Dalam kesempatan itu, RAPP menghadirkan personel sekaligus menampilkan berbagai sarana dan prasarana penanggulangan karhutla yang dimiliki perusahaan.
Saat Kapolri meninjau peserta apel, Fire Team Coordinator RAPP, Adri Fuad, memaparkan sistem kesiapsiagaan perusahaan. Delegasi RAPP dipimpin Deputy Social Capital Head Matius Ewanto, didampingi WLS Manager Eddy Rio Nardy dan Deputy Head Fire Andi Suhandi.
Peralatan yang ditampilkan meliputi lima unit pompa pemadam, 20 roll selang berdiameter 1,5 inci, drone, rain gauge, hygrometer, foam inductor, sprinkler, priming pump, GPS Garmin, gateway, suction hose, serta berbagai perlengkapan pendukung lainnya yang digunakan dalam operasi penanggulangan karhutla.
Deputy Social Capital Head RAPP, Matius Ewanto, mengatakan keikutsertaan perusahaan merupakan bentuk dukungan nyata terhadap upaya pemerintah memperkuat pencegahan dan penanganan karhutla di Provinsi Riau.

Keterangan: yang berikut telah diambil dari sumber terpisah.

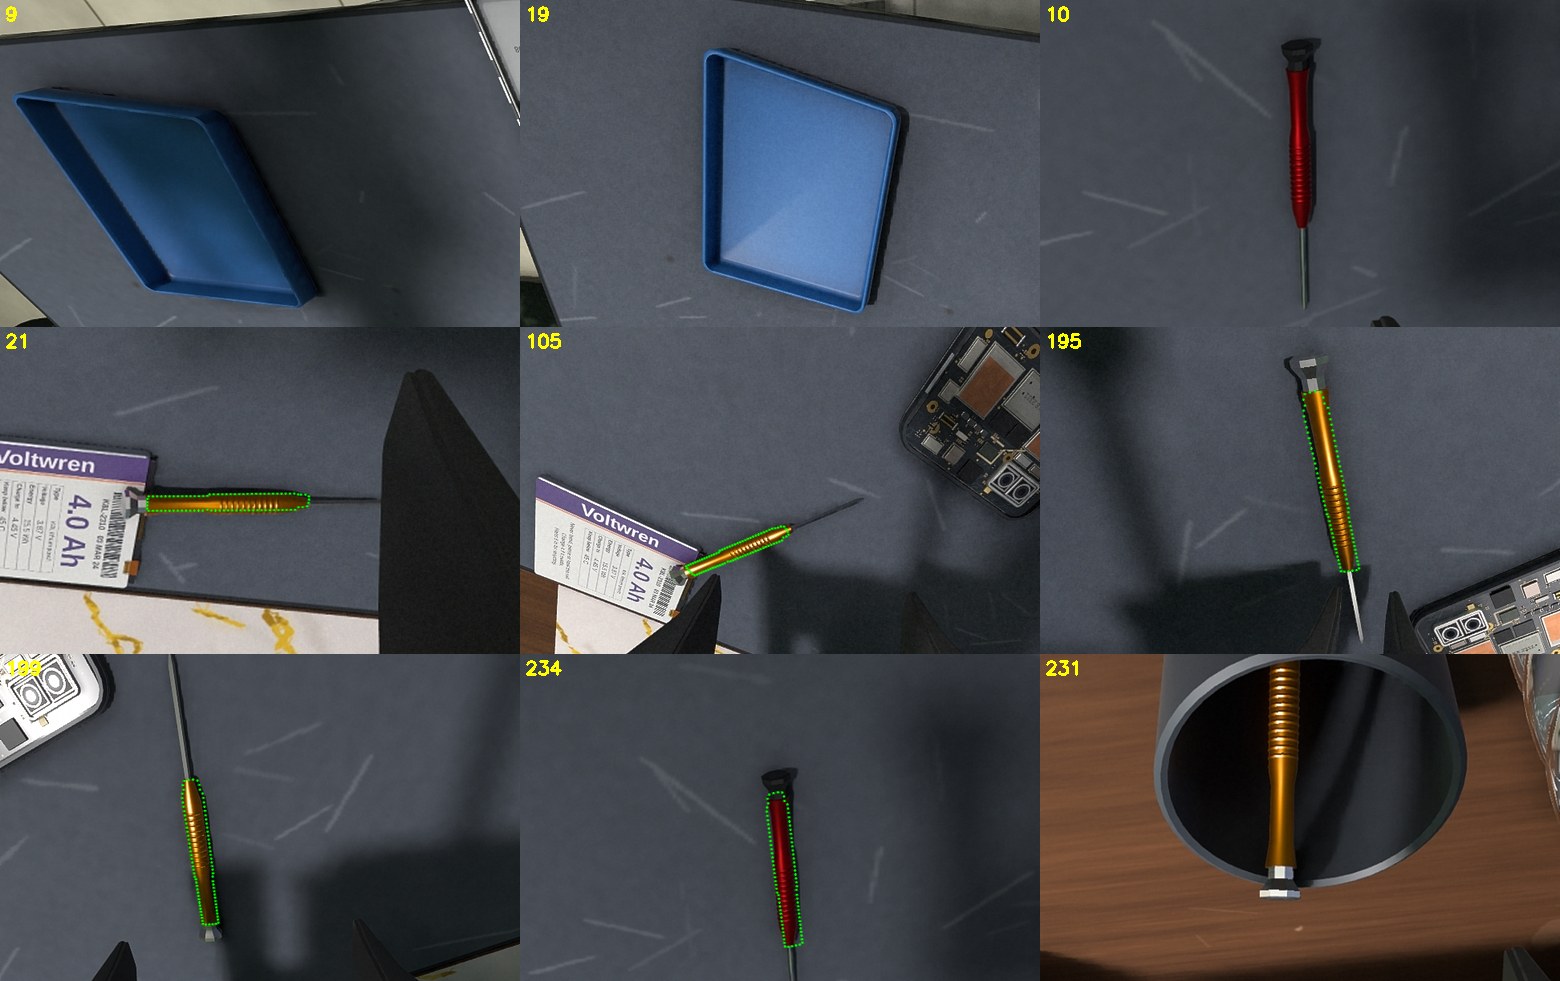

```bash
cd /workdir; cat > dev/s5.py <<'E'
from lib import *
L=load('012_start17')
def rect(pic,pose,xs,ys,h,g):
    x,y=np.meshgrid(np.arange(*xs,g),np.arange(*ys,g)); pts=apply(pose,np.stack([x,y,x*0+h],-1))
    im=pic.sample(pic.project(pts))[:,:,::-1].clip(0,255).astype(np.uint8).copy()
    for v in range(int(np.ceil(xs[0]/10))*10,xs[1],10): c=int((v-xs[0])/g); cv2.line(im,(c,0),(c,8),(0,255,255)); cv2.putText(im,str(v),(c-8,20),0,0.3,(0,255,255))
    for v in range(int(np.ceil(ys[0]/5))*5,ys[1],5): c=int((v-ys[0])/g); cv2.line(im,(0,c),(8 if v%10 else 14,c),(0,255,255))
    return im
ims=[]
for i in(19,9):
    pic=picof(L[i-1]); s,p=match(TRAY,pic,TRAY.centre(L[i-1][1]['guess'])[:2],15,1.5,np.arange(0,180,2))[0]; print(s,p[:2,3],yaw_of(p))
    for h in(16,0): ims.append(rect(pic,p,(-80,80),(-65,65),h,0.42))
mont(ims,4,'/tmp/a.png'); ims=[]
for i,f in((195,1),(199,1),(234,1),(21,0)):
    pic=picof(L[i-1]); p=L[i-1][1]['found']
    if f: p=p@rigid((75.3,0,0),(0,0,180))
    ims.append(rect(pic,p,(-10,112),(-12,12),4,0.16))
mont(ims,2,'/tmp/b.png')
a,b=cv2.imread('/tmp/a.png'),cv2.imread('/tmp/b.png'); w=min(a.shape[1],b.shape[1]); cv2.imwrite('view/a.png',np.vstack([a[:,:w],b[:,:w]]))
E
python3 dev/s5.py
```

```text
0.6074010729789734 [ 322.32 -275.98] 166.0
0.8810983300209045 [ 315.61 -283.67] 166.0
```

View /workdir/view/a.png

"Arahan Bapak Kapolri menjadi pengingat bahwa pencegahan karhutla merupakan tanggung jawab bersama. Sebagai bagian dari APRIL Group, RAPP berkomitmen untuk terus mendukung upaya pemerintah melalui kesiapan personel, peralatan, sistem pemantauan, serta koordinasi yang erat dengan TNI, Polri, pemerintah daerah, Manggala Agni, Masyarakat Peduli Api, dan seluruh pemangku kepentingan. Kami percaya, sinergi dan kolaborasi yang kuat merupakan kunci untuk mencegah terjadinya kebakaran hutan dan lahan," kata Matius.
Sebagai bentuk kesiapsiagaan, APRIL Group menetapkan Fire Danger Period hingga 30 September 2026 dengan meningkatkan patroli darat dan udara, memperkuat pemantauan titik panas, serta mempererat koordinasi bersama pemerintah dan masyarakat.
Perusahaan juga menyiagakan satu unit helikopter, dua unit airboat, 12 kendaraan patroli, 177 pompa air, 1.209 roll selang, empat lokasi pemantauan kabut asap, 26 unit CCTV, 12 menara api, serta didukung 345 personel pemadam kebakaran profesional dan 735 relawan dari 49 desa di Provinsi Riau.
Melalui kesiapan personel, peralatan, dan sistem pemantauan yang terus diperkuat, RAPP menegaskan komitmennya untuk terus bersinergi bersama pemerintah dan seluruh pemangku kepentingan dalam menjaga Riau tetap bebas dari ancaman kebakaran hutan dan lahan.